Bhubaneswar, April 2 (LocalWire): Killing effect of heat “kicks in” when mercury crosses 36.2°C, shows a recent study carried out in the Odisha capital, emphasizing the need for a city-wise temperature threshold to develop customized warning systems.
The study, based on the rise in temperatures and death rates between 2007 and 2014, also showed that the fatalities escalate when it soars beyond 40.5°C.
The research was carried out by a team from the Public Health Foundation of India, the School of Public Health, the Kalinga Institute of Industrial Technology, the Bhubaneshwar centre of the Indian Council of Medical Research and the University of Nottingham in the UK.

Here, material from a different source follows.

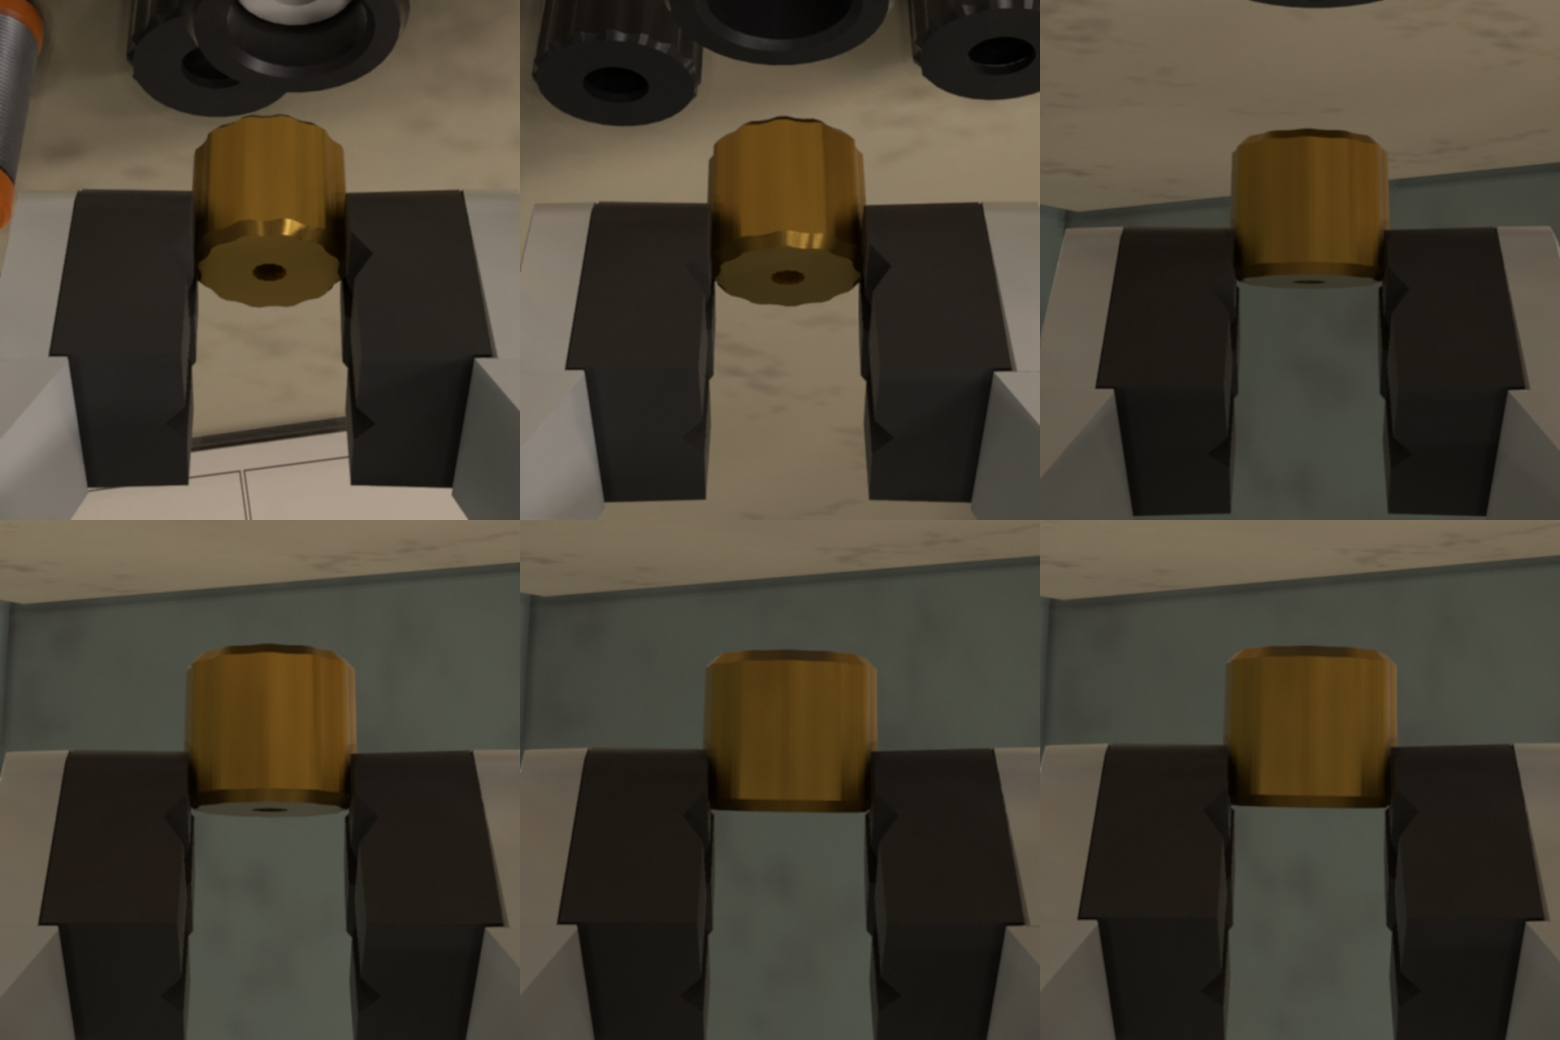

“Apart from developing temperature mortality thresholds for different cities, we have also suggested using the traffic-light-like graded method in heat warning advisories,” the Indian Express quoted Ambrish Dutta of PHFI and lead author of the study, as saying.
Co-author and PHFI member Lipika Nanda said that the NDMA has already started asking states to get city-specific temperature thresholds.
“People die at a higher rate on hotter days than on relatively cooler days in summer,” showed the study.
It also showed that a fatal temperature for one region may be normal for other. For instance, heat tolerance level of a Bhubaneshwar resident would be different from the one living in Nagpur.